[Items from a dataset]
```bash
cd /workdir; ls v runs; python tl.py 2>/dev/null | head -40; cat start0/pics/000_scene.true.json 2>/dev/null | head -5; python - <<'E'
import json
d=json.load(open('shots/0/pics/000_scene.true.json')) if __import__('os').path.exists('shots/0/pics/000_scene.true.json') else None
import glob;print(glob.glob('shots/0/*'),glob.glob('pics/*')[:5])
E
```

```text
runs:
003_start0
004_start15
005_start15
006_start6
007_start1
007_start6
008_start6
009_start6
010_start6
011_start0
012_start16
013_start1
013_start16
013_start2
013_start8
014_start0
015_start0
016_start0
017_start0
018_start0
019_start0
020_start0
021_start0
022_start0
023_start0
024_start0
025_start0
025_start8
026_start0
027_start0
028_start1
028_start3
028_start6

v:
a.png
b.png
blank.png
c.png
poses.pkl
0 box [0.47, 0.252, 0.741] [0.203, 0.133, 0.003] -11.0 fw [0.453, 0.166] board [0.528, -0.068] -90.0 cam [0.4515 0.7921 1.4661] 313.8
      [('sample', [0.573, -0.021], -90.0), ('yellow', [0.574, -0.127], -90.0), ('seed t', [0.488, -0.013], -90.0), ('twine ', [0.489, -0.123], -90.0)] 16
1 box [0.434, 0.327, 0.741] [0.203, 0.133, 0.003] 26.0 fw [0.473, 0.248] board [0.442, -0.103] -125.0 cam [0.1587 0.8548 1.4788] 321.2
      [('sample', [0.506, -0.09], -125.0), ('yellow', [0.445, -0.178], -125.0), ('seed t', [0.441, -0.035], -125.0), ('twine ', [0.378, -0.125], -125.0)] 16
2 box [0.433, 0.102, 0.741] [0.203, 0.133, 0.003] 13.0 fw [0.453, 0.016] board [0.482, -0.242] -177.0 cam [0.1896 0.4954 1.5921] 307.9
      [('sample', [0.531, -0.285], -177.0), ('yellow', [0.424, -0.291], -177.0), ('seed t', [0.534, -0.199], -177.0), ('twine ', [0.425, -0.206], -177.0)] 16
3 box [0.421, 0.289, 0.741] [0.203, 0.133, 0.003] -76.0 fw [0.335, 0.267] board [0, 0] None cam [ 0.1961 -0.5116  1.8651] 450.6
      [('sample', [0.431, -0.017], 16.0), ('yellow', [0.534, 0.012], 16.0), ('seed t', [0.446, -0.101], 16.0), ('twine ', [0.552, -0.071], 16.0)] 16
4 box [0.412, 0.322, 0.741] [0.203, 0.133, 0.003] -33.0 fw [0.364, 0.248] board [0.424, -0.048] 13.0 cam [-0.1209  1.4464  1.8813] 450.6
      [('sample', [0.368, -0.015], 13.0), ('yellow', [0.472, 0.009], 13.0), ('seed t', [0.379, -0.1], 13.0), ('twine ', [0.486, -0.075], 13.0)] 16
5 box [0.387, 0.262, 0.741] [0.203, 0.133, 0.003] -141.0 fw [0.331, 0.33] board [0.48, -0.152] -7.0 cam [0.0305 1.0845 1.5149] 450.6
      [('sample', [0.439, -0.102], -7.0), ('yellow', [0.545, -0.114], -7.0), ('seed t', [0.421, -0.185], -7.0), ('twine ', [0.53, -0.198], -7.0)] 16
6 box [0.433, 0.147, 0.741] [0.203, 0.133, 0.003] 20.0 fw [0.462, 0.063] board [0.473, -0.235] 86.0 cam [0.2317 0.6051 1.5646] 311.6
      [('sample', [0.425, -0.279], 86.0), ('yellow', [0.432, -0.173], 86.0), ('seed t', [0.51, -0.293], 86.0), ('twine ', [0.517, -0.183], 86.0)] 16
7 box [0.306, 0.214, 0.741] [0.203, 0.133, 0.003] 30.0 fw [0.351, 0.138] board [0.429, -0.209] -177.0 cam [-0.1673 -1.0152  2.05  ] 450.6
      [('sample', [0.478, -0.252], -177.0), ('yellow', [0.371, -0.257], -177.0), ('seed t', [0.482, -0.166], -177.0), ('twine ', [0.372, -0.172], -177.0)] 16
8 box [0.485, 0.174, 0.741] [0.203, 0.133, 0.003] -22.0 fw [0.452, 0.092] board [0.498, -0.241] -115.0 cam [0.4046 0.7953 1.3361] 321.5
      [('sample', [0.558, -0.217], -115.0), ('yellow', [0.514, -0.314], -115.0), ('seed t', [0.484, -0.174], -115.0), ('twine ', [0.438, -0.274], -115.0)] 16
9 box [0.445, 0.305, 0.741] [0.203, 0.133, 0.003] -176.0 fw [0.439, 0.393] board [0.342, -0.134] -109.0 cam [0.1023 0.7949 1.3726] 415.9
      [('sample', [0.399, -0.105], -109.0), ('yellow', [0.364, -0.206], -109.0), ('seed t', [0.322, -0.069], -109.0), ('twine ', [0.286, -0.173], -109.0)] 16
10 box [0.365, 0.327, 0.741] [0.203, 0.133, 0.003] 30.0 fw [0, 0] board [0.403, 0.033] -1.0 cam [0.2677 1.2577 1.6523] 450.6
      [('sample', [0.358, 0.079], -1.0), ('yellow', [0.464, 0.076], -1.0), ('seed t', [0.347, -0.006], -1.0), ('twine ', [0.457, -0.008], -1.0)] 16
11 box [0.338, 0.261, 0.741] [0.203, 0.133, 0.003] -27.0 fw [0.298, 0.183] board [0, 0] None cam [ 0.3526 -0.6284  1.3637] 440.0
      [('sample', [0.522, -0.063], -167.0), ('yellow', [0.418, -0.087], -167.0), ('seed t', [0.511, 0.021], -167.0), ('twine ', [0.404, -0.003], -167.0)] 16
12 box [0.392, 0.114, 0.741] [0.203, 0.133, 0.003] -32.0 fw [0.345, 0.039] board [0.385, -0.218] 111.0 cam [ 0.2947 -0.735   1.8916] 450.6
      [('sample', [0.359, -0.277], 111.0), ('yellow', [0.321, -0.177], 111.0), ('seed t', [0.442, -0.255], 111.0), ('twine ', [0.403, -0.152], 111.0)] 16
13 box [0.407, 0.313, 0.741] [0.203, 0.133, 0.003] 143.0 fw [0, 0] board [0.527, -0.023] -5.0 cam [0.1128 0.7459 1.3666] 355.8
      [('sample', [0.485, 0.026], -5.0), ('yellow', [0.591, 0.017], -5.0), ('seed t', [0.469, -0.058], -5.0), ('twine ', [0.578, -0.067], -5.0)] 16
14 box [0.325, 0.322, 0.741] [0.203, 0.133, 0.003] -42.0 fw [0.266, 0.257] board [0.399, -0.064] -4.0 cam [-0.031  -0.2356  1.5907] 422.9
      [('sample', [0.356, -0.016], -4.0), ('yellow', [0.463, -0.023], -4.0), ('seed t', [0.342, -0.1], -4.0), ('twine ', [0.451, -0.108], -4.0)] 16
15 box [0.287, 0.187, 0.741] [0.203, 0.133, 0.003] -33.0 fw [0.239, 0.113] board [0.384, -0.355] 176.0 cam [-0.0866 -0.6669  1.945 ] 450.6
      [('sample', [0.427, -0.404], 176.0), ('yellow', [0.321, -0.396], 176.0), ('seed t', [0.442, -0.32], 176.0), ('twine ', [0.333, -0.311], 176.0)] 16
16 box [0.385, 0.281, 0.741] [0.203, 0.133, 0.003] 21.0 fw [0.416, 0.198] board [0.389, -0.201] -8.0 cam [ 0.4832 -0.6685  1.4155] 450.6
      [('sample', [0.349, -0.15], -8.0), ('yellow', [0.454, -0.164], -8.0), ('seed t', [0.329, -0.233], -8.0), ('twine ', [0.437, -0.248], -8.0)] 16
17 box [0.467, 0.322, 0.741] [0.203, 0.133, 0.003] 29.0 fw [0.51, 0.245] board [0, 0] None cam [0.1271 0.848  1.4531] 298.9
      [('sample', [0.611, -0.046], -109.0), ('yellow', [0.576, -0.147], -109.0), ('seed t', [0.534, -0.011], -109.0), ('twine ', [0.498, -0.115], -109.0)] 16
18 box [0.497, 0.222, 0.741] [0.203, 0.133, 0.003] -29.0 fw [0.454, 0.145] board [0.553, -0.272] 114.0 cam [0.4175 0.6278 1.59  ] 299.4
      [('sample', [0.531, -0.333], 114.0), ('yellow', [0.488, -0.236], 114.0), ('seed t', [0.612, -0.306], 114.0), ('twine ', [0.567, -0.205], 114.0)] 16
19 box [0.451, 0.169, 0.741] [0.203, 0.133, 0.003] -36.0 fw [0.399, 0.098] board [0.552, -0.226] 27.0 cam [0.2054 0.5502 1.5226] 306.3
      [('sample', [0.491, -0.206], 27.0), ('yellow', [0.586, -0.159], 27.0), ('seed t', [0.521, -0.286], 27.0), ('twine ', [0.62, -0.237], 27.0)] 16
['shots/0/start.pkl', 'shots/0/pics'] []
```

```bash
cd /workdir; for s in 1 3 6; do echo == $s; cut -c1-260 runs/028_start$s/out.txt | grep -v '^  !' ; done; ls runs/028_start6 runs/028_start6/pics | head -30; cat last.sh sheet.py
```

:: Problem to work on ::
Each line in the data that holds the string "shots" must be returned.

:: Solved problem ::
d=json.load(open('shots/0/pics/000_scene.true.json')) if __import__('os').path.exists('shots/0/pics/000_scene.true.json') else None
import glob;print(glob.glob('shots/0/*'),glob.glob('pics/*')[:5])
['shots/0/start.pkl', 'shots/0/pics'] []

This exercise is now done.